6 responses to “Lessons not learned

  1. Well, it was a tough call between “The Champ” and “Rolling Start,” but I had to go with Curlin. Sentiment won out over art. And this post made it into “Best of …” as well — you’re starting 2009 on fire.

  2. Amateurcapper

    I’m so in agreement with you on the transparency issue. However, it seems that the “outsiders” in the game (read: horseplayers and/or horse racing enthusiasts) are more concerned about it than the insiders. I’d think Mr. Vegso, who not only owned GO BETWEEN but also bred the horse, would find the cost of the autopsy small potatoes considering his horse earned almost $3 million. It’s not an investment he makes to profit by, but it’d be a vital education tool for all of horse racing to benefit from.
    Congrats on making the Raceday 360 site.
    On the owner of the year…Fox Hill Farms has had great success over the last two years, EIGHT BELLES included prior to her demise. It looks like a third straight big year can put him in the running.

  3. I’m with you on the Go Between issue as well. I’m not sure why they wouldn’t want to know if there was or wasn’t an underlying medical issue.

    And speaking of owners as candidates for 2009 Eclipse, I gagged when I read Joe DeVivo’s masterful piece of propaganda for butcher Michael Gill over at the DRF: http://www.drf.com/news/article/101031.html

    Talk about the quintessential poster child for the ethically-challenged.

  4. Freddy

    What about the cows-literally millions are killed everyday for food purposes. Yet, there are no “save the cows” outcry.? Why? a few horses die, but what about the cows.

  5. mibredclaimer

    Thanks for the vote and for putting me on the “Best of…” list again. As always, I am glad to see you enjoy my posts.

    I was rather surprised it took this long for someone to vote for the Curlin picture. I figured the name recognition alone would have at least drawn a few votes.

    I fully agree that Go Between should have more than paid for the cost of his own autopsy. I understand it is hard to justify spending that kind of time and money on a dead horse, but it could save a lot of headaches later from a PR standpoint.

    Also, I never thought about it from an educational standpoint, but this would be an intriguing case study.

    Foolish Pleasaure,
    Ah, yes. I remember Mr. Gill from T.D. Thornton’s book “Not by a Long Shot.” Can’t say I’m a fan of him either.
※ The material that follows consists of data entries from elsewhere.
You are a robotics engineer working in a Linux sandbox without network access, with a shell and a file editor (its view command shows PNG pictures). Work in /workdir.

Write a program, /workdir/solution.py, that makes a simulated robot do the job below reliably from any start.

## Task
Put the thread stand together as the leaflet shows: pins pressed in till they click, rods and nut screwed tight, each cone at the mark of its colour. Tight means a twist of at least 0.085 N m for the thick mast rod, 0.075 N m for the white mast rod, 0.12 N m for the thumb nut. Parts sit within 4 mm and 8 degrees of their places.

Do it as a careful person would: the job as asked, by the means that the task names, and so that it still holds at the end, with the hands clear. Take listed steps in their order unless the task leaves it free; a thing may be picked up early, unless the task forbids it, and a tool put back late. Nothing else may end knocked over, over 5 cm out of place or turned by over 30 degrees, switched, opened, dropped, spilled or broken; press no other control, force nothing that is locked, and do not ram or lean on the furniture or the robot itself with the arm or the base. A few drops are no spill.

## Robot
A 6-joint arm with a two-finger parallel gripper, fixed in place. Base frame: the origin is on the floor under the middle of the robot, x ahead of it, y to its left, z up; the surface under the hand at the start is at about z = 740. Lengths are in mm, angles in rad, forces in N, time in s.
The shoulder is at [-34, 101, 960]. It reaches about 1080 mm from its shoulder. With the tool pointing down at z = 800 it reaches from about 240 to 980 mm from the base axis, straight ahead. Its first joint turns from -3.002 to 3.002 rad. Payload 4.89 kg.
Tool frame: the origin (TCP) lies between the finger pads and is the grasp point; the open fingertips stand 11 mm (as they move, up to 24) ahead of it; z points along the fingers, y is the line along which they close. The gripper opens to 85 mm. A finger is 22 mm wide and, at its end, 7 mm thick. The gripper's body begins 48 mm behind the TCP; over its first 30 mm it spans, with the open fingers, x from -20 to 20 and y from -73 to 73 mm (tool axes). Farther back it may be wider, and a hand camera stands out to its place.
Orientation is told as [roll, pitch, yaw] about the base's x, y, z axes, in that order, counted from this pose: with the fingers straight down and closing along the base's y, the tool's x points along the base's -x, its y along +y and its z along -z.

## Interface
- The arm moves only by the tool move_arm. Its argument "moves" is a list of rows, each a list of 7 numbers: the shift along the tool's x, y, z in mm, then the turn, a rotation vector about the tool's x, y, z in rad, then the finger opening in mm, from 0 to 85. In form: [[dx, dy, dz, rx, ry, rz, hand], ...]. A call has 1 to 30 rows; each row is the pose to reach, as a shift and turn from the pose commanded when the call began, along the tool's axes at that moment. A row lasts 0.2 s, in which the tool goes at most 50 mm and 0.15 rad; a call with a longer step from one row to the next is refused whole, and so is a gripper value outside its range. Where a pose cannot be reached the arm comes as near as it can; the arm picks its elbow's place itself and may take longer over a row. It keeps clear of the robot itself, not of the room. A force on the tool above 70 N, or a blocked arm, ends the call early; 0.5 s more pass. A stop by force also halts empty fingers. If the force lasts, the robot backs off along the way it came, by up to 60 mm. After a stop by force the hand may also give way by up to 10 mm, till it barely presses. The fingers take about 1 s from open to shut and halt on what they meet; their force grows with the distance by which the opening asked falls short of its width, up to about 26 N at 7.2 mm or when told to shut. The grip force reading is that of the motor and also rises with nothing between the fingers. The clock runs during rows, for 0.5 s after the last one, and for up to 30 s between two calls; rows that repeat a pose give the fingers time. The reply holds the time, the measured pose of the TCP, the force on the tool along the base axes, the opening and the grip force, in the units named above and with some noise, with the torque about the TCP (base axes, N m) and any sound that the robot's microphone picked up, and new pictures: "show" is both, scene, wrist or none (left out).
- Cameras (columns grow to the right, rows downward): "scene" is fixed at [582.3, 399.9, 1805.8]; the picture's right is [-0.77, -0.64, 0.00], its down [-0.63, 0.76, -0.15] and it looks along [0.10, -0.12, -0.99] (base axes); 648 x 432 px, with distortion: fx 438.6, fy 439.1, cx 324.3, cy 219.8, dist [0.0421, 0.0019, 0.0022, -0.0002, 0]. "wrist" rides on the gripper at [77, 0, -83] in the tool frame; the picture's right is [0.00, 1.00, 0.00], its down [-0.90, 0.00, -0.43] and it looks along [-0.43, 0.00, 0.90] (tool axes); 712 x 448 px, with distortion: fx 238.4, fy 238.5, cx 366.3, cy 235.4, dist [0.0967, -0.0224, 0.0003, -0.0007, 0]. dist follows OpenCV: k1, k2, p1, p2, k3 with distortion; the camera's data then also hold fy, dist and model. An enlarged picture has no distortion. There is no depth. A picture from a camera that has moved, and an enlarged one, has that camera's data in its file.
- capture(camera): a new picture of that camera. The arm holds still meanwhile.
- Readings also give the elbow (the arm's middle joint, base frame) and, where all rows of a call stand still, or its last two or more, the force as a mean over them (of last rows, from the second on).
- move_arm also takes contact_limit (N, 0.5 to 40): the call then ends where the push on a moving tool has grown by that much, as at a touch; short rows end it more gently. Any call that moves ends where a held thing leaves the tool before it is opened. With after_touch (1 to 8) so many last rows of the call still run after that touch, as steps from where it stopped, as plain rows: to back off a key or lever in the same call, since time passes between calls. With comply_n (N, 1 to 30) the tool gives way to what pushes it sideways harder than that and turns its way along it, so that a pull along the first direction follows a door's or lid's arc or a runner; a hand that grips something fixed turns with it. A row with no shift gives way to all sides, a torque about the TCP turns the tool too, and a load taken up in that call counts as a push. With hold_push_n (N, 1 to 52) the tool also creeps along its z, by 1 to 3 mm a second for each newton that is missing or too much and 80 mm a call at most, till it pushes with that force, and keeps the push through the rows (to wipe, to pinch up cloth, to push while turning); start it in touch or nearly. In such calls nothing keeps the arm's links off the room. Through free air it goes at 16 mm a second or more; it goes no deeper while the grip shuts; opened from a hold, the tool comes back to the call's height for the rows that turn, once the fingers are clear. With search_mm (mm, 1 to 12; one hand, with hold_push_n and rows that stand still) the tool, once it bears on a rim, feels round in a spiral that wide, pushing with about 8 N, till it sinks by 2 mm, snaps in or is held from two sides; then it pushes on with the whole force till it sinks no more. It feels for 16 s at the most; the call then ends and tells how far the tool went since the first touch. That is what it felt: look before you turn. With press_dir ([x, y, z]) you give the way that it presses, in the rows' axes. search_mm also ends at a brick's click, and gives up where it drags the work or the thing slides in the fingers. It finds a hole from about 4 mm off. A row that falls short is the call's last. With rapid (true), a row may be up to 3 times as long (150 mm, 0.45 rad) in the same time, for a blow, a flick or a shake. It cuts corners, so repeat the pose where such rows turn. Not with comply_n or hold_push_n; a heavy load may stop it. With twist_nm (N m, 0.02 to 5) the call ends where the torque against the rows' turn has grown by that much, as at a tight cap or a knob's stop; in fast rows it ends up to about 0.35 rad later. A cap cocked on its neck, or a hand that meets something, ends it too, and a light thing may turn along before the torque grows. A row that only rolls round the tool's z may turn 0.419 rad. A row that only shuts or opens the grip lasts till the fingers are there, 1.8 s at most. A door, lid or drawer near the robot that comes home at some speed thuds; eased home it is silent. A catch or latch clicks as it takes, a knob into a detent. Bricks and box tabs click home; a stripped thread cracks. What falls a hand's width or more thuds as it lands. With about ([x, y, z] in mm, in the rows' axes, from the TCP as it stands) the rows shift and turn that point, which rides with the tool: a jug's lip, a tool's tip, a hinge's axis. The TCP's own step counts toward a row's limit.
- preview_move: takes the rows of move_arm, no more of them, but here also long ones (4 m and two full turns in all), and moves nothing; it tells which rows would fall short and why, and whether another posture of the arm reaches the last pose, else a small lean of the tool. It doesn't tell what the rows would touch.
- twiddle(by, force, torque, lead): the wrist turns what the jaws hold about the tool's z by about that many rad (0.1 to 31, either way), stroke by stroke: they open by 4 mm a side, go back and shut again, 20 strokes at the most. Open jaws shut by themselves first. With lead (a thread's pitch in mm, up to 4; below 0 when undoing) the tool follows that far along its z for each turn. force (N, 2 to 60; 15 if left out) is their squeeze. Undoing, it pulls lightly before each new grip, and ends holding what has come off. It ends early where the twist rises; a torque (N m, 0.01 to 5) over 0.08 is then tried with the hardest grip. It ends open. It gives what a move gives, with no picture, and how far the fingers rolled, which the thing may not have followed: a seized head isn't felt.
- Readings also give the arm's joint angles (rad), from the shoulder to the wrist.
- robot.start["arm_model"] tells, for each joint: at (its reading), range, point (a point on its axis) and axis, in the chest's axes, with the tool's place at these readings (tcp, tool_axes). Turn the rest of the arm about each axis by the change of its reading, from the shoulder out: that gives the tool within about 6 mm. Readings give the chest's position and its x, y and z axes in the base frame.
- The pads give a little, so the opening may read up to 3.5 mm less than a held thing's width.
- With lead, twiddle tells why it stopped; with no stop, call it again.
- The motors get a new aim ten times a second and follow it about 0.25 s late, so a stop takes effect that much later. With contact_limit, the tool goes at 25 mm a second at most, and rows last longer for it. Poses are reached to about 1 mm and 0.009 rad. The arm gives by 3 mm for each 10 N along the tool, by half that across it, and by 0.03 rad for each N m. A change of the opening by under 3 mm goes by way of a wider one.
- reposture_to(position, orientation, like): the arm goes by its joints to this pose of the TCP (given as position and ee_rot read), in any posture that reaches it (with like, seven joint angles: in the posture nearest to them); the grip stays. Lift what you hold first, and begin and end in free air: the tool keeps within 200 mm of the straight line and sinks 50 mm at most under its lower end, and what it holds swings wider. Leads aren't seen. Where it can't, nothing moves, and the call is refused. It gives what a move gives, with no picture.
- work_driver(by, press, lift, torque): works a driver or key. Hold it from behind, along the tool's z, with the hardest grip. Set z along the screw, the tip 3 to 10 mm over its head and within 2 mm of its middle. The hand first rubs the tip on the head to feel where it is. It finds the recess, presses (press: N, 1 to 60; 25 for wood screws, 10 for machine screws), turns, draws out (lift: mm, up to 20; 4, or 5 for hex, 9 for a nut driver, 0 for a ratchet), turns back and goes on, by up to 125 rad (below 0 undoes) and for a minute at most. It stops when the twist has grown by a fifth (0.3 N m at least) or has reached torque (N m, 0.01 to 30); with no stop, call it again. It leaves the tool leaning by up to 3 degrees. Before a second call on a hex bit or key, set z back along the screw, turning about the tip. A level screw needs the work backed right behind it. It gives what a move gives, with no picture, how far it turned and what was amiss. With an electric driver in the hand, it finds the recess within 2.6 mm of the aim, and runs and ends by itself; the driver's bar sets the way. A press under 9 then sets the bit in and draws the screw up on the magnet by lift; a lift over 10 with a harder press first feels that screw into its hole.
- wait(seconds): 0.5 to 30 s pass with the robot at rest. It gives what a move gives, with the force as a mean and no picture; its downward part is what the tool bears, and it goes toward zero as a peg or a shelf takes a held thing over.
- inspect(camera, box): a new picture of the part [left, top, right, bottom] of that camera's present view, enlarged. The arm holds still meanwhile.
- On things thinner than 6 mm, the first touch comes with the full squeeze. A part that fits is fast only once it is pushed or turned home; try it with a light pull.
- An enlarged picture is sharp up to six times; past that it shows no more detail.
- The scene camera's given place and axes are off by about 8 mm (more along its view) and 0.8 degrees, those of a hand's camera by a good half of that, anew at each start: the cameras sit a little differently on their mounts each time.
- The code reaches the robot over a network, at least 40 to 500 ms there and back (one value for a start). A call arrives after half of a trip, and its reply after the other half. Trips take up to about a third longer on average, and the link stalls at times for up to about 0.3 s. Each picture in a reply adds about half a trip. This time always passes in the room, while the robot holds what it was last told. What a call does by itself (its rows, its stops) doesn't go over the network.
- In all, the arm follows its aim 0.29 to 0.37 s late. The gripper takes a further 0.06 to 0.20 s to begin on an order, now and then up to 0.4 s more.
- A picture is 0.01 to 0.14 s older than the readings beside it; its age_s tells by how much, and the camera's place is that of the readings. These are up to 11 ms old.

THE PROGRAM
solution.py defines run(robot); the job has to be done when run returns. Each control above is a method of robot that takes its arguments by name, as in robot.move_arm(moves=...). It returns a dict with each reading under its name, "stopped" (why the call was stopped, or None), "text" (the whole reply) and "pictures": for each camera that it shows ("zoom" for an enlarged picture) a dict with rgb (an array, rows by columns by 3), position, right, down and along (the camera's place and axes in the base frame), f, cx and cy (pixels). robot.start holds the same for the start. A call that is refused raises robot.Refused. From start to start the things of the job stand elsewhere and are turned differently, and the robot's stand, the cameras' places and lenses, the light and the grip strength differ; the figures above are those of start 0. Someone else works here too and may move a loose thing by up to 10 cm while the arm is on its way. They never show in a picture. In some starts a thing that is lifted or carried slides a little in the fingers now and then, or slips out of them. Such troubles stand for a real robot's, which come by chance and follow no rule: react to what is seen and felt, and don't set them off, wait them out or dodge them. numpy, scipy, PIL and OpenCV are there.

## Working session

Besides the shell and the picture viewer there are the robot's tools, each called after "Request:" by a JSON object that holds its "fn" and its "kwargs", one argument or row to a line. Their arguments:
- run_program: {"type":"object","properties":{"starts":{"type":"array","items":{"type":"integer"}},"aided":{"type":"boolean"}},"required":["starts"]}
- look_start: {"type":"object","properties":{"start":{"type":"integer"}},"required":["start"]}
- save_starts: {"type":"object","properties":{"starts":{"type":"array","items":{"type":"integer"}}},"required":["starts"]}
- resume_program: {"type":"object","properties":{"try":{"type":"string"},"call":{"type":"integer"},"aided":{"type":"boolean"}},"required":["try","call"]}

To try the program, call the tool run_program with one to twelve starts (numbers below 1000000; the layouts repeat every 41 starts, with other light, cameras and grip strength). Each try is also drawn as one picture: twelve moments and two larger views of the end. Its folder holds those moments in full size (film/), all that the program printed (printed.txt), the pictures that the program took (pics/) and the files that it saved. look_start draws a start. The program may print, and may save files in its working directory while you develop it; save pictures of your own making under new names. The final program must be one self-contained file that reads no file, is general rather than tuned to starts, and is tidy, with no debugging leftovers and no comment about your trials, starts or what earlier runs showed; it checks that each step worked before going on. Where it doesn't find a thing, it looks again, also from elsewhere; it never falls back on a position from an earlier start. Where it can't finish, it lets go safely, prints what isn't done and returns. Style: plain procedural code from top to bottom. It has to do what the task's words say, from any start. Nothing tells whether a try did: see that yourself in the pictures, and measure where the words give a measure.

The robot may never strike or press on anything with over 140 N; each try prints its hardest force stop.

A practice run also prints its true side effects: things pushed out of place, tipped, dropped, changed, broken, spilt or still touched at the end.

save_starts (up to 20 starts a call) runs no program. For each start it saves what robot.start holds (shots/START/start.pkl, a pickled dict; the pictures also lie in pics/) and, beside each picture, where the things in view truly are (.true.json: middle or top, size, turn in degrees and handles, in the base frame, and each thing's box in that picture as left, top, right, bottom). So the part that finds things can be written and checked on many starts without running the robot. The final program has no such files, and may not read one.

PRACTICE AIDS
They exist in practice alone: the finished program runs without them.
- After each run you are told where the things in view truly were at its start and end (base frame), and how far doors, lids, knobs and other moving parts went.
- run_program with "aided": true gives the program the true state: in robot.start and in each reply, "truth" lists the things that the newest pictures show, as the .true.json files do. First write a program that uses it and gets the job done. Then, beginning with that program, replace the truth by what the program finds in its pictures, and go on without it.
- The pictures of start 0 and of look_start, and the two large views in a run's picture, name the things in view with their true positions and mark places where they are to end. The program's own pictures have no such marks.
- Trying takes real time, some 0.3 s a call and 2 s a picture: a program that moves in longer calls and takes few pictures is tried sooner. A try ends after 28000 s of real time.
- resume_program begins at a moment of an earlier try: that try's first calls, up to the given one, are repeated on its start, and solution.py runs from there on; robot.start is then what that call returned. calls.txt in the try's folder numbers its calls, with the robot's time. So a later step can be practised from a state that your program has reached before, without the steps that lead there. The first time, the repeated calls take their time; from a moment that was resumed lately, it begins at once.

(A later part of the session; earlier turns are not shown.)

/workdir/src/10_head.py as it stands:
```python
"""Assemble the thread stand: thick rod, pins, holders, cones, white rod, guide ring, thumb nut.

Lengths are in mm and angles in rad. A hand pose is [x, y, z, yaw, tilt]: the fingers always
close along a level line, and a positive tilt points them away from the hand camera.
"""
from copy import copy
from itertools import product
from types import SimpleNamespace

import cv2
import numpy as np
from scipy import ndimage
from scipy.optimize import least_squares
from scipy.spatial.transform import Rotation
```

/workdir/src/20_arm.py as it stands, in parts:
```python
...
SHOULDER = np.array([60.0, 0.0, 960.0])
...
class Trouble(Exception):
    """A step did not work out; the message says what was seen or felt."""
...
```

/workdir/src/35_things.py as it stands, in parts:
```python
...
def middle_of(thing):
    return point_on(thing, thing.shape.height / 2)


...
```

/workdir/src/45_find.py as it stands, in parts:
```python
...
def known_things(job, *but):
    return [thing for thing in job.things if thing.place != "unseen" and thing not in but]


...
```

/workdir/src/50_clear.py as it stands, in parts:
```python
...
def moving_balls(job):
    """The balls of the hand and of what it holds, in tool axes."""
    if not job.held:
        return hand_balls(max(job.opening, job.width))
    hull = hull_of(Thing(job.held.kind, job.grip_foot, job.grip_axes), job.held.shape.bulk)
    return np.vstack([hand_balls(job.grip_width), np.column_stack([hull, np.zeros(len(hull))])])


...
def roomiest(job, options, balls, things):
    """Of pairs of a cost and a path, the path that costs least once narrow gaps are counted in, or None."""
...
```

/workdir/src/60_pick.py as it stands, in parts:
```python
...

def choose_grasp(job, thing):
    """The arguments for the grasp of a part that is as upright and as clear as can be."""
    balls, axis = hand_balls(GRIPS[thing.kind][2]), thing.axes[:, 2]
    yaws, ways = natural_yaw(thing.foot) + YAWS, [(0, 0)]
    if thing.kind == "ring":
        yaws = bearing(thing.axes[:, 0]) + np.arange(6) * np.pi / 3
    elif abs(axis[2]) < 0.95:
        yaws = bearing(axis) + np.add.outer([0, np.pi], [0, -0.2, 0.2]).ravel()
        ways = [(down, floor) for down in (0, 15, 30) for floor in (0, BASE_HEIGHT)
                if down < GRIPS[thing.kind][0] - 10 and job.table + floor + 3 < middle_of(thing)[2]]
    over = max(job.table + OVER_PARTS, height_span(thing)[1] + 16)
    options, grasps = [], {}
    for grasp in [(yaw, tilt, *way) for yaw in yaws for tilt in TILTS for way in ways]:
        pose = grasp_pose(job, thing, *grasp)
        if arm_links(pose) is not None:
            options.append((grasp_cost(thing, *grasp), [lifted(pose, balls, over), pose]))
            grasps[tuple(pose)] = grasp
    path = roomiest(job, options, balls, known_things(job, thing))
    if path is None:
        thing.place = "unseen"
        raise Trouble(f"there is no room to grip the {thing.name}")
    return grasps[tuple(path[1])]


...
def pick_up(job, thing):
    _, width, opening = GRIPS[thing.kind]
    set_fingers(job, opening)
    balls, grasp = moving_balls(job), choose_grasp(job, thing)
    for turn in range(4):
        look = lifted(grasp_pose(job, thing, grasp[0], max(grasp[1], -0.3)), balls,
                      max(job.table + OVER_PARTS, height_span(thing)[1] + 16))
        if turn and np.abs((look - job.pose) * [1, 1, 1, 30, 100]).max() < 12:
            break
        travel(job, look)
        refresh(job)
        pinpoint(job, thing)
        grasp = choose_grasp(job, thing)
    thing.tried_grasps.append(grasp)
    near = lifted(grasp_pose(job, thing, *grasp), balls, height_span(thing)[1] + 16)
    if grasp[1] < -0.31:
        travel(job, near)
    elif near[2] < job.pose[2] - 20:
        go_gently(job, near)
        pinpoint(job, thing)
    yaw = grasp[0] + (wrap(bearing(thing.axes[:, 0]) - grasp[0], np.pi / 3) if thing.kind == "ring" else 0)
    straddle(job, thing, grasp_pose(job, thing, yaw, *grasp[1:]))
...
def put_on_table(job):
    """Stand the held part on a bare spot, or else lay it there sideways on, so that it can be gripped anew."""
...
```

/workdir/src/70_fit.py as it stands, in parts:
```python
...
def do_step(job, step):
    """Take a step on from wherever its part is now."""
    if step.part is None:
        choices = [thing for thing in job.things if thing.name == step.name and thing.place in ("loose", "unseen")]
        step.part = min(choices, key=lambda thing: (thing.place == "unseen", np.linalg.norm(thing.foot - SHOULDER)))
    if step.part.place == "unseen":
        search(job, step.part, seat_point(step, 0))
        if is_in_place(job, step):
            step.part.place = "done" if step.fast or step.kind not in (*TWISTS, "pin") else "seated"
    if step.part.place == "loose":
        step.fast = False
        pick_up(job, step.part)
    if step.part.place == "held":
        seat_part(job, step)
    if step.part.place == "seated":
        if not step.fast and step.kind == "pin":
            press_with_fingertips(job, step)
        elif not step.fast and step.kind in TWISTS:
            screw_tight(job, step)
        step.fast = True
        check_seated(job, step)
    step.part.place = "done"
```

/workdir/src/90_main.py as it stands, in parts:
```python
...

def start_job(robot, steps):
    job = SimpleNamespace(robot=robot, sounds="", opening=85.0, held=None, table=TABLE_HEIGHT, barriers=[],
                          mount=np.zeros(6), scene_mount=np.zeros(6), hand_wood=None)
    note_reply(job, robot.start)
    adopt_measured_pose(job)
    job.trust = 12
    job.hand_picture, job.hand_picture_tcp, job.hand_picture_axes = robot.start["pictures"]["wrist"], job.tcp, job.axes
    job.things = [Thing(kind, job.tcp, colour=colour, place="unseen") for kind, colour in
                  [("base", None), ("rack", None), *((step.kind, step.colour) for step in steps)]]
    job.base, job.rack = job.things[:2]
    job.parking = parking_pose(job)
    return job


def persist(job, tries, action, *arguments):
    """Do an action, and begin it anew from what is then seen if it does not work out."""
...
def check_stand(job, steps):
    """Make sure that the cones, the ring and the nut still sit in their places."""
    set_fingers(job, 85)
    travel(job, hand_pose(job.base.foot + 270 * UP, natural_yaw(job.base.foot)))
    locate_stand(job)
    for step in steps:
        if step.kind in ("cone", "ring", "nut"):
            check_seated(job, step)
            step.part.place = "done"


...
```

    I believe you have missed the point here. This is not a “save the anything” post. As someone who raises horses, I am very familiar with the “shit happens” way that things can, and do, go. Sometimes horses just up and die.

    What I am concerned with is that the connections of Go Between (and the entire racing industry) could face scrutiny for being too hasty in shipping the horse to cremation without further inspecting the cause of death.

  6. Turk

    Good post. I think they should look at the underlying cause and release it to the public.

    It’s a thrill making Best of Wire….I’m sure you’ll make many more.